When requested to let my child soend some time with me, she threatned that she will take law in hands, suicide if the child is taken without solving issues.

 

Should have recorded such statement that she'd comit suicide etc.
 

Have tried counseller and negotiations in past, she agrees to follow our relegion, says she will do all our relegious duties, will take care of home, kitchen, in laws. This nerver happens even for few days. She gets back to her original self.

Looks like a complete psycho.  She needs professional help.  If you've taken her to the doctor, then get all those records, all will come handy for you in case you opt for diviorce.



I want her to be back, this will be good for the child as well. However, I do not want her to make fake-promise, or return and start the same behavior as original. 

 

Such a novel Idea !

Can I file an RCR with conditions that she has to follow only our relegion in our house, independently manage the home and kitchen and live peacefully and respect others in home. 

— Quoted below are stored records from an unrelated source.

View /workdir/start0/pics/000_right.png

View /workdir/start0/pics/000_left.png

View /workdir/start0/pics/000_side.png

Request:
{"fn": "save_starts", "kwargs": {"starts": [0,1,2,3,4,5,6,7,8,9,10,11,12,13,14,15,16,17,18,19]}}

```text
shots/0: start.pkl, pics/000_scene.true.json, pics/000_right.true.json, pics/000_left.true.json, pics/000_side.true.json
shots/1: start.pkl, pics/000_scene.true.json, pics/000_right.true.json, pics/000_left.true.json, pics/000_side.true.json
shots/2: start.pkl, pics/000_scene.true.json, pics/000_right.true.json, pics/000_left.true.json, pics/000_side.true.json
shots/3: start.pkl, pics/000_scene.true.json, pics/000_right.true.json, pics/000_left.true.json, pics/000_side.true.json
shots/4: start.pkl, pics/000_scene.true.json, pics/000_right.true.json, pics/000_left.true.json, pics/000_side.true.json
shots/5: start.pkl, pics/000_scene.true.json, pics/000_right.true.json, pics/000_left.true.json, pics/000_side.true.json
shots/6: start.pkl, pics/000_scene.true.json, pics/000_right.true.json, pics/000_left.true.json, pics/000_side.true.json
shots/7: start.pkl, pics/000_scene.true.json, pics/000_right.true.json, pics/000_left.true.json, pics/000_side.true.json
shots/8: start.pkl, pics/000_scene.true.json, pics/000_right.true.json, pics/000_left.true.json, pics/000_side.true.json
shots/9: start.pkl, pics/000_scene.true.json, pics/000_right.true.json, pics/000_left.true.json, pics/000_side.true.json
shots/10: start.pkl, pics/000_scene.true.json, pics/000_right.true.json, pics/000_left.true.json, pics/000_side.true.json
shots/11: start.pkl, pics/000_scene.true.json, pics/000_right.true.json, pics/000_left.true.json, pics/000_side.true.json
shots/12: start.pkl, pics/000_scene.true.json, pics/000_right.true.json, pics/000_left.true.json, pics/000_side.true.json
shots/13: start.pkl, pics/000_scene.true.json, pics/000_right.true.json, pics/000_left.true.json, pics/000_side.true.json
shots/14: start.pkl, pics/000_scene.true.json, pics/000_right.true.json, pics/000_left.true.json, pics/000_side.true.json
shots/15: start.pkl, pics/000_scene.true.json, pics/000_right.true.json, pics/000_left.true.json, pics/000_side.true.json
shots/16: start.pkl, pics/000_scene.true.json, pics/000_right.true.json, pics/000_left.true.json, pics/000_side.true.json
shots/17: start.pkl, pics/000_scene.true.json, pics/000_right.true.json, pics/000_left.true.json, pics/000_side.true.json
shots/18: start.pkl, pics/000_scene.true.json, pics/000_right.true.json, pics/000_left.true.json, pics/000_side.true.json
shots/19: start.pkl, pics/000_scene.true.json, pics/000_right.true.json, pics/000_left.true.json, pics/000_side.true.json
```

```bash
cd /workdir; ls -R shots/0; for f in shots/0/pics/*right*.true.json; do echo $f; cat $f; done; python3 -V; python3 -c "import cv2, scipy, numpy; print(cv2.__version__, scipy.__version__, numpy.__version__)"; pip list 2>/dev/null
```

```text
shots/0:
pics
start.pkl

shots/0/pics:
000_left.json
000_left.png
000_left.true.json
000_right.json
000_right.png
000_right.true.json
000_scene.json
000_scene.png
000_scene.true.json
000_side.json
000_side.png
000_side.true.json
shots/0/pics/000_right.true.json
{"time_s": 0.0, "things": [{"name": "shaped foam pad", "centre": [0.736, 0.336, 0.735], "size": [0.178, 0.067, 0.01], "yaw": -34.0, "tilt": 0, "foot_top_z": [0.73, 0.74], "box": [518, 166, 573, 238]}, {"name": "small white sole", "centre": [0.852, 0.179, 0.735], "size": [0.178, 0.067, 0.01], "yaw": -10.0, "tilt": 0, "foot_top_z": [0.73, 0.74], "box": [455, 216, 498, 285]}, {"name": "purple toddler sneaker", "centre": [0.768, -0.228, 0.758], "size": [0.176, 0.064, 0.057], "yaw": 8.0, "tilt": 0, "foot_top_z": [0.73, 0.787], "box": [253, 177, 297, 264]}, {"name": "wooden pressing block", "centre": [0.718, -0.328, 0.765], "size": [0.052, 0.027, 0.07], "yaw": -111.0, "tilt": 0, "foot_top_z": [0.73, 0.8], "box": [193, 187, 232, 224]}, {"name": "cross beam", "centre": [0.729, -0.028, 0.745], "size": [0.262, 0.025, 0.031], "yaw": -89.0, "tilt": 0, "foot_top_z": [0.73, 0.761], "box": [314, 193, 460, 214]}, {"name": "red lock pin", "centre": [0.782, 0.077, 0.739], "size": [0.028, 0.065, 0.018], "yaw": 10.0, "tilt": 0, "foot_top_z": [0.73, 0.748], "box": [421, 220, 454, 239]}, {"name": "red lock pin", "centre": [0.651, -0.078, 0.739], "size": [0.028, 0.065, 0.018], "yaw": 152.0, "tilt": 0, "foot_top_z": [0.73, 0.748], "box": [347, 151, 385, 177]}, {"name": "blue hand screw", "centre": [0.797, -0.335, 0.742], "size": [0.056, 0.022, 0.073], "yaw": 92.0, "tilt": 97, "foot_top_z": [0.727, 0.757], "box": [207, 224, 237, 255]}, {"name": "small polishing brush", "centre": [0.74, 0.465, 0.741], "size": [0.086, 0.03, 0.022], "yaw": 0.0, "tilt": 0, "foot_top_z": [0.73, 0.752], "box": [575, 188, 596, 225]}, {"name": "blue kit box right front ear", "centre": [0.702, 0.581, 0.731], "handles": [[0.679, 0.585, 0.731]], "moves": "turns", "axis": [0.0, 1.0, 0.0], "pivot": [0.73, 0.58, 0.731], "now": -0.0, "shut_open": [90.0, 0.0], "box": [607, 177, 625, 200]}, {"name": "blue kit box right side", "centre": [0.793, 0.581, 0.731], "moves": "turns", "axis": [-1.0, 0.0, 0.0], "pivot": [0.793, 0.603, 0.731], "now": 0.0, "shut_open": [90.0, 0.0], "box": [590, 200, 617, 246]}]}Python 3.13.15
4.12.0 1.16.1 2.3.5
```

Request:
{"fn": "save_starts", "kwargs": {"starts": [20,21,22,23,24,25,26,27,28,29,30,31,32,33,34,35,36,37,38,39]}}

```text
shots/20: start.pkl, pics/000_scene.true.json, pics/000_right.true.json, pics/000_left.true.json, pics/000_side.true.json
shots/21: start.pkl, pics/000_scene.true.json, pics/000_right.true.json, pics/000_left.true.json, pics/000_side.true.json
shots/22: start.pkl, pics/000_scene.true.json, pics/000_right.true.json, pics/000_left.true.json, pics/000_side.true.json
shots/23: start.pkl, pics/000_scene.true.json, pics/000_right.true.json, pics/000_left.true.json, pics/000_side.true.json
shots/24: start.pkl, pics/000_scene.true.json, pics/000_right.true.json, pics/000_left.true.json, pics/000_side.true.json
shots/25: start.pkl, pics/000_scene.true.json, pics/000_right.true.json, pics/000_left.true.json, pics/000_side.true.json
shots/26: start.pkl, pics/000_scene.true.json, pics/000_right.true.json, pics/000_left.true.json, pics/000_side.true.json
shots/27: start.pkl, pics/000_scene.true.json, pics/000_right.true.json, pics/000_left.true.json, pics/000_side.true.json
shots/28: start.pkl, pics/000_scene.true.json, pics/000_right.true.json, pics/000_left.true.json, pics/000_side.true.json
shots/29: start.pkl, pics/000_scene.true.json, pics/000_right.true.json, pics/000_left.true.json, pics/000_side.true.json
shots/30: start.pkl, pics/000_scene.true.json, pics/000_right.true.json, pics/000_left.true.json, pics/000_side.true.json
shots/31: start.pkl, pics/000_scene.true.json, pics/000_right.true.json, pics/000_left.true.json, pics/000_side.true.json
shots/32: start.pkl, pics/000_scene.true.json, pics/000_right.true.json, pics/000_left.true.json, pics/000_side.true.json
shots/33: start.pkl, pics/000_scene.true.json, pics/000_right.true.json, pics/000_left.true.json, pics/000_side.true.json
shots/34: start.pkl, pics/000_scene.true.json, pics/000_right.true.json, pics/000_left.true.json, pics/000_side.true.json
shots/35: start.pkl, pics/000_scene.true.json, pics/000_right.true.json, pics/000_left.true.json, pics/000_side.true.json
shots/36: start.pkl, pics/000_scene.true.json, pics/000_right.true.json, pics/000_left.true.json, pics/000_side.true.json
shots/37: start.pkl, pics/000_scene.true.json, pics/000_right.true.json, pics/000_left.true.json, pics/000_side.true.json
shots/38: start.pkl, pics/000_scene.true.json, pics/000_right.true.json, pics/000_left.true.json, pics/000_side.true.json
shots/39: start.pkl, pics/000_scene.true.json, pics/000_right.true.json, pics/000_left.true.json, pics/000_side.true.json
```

an RCR is not a 498a where one files such a application, if not followed will be put behind bars.  Its merely a request letter asking her to return to back to base, which she may accept or may not accept.  No court has powers to make a wife come back to you and behave properly with you.


If there comes a time when men can file domestic violence case against women, till that time good luck.

I am ok, if she is following her relegion when she visits her parents. Also, she has mentioned that she wants a busy career so she can excuse herself from all household duties, how can this prevented. I wanted her to demonstrate that she can independently manage the house and kitchen and after that she can do a job of her choice.

My heartfelt opinion on your case is, 

1.  Engage the services of a maid, a cook.

2.  Dont be too bossy with a bossy girl, it will only end up in a mess.

3.  Your dreams of making or having a aadarsha patni have turned futile, so please stop trying to change her.  Women of this age and time, have different opinion about household activities etc.  Stop looking for your mom in her.

4.  You've got a kid out of a intercaste marriage [am still very doubtful that it is intercaste marriage, it should be a inter religion marriage, hindu weds muslim etc.] Intercaste of inter-religion marriage itself is a compromise in the first place.  When you have compromised in the first place, you will have to keep compromising for the rest of your life, without a sigh.


5.  Become that JEE HUZOOOR husband, and all will be well.  Ask your parents to follow your newly adapted style of JEE HUZOOR OR JEE MEMSAAB, and everything else will fall in place magically.


Appreciate your opinion in advance.

 

Good Luck.......................

adv. rajeev ( rajoo ) (practicing advocate)     28 February 2013

it is better to discuss with your and her elders, do not inovlve any third person because it is family matter.  It is advised

don't force her to follow your religion.

kushal (engineer)     28 February 2013

Thank you Adv Rajeev and other members,

Negotiations through elders have been futile, both families agree that she has to independently handle house, kitchen as well as respect elders, husband and keep family above her child. However, many times earlier she has returned on same promises just to revert back to her original self.

As mentioned above, RCR is a request sent by court. If I add the conditions (as per negotiations of both parties elders). This will have some authenticity, also going through legal channel will make her understand that this is serious and may not make fake promises.

I understand that no court can force things on anyone, but all I want is her to come back only if she is serious to follow her promises.

Let me know your thoughts on this

 

 

@Sujay: Thanks for your advice, but thats not me.

 

SRISHAILA.DHARANI (Advocate&consultant)     28 February 2013

Put reasonable conditions in the RCR petition , which is agreeable to every body in the house and live peacefully.Life itself is compromise, but not at the cost of others.